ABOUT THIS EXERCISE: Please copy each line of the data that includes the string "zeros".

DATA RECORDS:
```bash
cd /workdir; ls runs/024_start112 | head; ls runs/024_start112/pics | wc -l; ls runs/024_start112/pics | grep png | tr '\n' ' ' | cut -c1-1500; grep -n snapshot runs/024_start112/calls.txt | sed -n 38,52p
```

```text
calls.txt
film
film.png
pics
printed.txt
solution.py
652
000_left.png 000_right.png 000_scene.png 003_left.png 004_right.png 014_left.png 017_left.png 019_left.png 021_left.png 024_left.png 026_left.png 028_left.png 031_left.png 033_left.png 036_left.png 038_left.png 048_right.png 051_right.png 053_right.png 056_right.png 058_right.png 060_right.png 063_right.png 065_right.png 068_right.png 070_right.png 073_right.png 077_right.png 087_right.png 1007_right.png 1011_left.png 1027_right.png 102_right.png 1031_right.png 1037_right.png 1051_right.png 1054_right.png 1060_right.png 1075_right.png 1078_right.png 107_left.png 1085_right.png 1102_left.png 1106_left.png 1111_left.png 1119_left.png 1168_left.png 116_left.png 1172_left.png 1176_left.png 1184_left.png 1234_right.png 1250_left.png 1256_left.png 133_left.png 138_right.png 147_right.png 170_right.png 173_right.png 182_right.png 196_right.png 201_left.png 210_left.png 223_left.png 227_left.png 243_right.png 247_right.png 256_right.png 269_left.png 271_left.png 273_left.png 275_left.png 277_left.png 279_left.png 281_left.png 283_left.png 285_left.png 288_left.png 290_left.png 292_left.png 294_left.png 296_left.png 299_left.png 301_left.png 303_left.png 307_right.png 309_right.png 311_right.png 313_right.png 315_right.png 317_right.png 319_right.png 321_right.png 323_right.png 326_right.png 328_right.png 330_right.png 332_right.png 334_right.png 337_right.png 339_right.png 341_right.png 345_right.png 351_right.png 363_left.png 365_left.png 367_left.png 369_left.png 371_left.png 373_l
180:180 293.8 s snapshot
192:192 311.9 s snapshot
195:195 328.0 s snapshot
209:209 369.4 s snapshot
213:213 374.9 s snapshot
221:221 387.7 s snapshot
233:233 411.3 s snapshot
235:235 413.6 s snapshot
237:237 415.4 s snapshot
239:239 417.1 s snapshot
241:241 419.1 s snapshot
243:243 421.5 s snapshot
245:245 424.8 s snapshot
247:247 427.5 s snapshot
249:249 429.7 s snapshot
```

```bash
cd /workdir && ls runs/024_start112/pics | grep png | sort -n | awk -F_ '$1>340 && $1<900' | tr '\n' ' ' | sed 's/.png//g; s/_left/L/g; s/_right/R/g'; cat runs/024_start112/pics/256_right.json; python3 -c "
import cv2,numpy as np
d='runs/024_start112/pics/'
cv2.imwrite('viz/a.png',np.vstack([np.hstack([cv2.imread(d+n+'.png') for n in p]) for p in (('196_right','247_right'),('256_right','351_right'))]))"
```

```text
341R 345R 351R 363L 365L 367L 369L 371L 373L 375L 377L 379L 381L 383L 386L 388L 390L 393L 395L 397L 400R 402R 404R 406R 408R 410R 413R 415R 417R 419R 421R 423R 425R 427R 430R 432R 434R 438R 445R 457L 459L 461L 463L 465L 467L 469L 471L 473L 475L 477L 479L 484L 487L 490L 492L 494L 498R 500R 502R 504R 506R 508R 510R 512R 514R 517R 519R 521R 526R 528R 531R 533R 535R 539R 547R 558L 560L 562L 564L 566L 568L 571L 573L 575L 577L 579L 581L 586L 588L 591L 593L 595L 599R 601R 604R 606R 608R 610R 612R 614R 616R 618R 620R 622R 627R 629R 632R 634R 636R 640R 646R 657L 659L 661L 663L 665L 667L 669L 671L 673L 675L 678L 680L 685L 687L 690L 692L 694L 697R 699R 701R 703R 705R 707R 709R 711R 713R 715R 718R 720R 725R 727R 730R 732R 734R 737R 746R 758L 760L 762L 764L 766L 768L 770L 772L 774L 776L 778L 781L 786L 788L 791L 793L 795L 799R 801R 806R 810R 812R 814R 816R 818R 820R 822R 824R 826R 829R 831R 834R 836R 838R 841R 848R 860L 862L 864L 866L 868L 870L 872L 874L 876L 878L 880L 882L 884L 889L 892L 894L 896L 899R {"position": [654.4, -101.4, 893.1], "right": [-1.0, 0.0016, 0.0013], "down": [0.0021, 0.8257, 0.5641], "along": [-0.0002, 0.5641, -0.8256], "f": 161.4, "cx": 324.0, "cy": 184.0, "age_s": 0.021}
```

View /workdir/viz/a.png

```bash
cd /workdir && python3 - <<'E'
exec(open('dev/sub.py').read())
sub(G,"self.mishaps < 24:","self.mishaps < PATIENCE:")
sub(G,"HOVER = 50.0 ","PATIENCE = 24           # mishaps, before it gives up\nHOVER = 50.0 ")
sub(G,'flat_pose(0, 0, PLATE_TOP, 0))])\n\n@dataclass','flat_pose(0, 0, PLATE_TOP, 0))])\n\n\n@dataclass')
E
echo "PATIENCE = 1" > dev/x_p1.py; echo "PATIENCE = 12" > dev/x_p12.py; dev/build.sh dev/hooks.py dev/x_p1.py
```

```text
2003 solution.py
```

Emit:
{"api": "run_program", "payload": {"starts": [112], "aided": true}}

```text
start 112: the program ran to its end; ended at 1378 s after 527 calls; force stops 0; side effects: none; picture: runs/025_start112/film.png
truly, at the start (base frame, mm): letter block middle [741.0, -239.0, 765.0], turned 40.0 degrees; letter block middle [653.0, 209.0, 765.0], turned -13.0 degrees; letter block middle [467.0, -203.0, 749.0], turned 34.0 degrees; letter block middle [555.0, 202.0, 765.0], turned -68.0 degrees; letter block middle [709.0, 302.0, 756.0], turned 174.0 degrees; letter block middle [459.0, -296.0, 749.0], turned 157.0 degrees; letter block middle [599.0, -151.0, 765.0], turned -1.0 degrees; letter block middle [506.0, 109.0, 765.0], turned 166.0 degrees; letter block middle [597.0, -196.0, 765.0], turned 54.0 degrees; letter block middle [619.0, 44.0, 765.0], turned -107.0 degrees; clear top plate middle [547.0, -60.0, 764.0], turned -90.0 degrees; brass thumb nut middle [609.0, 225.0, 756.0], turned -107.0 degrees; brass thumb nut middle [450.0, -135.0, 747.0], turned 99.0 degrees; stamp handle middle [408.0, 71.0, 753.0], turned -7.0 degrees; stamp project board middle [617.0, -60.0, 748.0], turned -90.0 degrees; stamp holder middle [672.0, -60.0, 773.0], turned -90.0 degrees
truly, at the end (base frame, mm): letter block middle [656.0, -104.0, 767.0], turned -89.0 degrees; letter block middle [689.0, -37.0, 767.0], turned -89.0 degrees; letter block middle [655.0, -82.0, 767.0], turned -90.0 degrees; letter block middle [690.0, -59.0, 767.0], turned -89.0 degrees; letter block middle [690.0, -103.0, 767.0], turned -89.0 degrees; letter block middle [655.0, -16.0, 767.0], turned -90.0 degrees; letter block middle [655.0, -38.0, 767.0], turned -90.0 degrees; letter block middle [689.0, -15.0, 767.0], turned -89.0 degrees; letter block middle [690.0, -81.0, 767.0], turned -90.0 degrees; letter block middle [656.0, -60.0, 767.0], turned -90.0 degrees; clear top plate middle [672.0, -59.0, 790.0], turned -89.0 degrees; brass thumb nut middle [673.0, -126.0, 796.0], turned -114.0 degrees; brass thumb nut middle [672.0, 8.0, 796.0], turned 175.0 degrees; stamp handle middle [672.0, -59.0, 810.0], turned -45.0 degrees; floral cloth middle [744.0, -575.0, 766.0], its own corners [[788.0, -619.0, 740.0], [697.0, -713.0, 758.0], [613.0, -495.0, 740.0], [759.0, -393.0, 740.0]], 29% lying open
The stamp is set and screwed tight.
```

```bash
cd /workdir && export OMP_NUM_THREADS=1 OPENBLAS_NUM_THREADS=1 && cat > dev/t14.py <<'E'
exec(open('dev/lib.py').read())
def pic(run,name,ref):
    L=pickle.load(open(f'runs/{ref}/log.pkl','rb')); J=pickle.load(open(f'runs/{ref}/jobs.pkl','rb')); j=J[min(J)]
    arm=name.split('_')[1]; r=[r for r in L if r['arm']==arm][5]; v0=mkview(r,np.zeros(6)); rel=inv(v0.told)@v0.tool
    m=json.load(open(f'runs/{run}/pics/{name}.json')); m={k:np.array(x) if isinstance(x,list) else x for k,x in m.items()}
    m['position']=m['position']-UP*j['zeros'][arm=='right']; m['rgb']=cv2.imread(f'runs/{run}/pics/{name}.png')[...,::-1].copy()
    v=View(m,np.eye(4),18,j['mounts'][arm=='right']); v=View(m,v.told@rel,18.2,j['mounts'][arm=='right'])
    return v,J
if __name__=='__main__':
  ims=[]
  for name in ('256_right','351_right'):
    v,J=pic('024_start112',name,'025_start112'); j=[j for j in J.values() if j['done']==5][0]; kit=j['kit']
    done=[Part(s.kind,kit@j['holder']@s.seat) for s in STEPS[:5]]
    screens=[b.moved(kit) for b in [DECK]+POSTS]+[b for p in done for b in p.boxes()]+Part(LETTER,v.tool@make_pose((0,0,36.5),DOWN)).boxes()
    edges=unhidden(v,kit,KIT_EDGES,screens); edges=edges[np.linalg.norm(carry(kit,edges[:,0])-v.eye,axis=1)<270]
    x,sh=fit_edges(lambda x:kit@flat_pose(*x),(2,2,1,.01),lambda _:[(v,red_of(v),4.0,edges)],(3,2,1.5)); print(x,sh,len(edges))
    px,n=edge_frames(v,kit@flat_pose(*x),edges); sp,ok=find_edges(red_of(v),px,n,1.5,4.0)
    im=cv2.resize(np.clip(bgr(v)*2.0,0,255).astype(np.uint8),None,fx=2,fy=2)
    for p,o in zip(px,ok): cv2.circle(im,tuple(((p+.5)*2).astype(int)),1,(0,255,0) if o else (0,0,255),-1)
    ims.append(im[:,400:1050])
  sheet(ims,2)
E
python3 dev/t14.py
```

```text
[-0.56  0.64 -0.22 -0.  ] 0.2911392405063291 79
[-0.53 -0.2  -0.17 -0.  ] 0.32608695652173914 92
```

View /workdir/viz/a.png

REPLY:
    arm=name.split('_')[1]; r=[r for r in L if r['arm']==arm][5]; v0=mkview(r,np.zeros(6)); rel=inv(v0.told)@v0.tool
    m['position']=m['position']-UP*j['zeros'][arm=='right']; m['rgb']=cv2.imread(f'runs/{run}/pics/{name}.png')[...,::-1].copy()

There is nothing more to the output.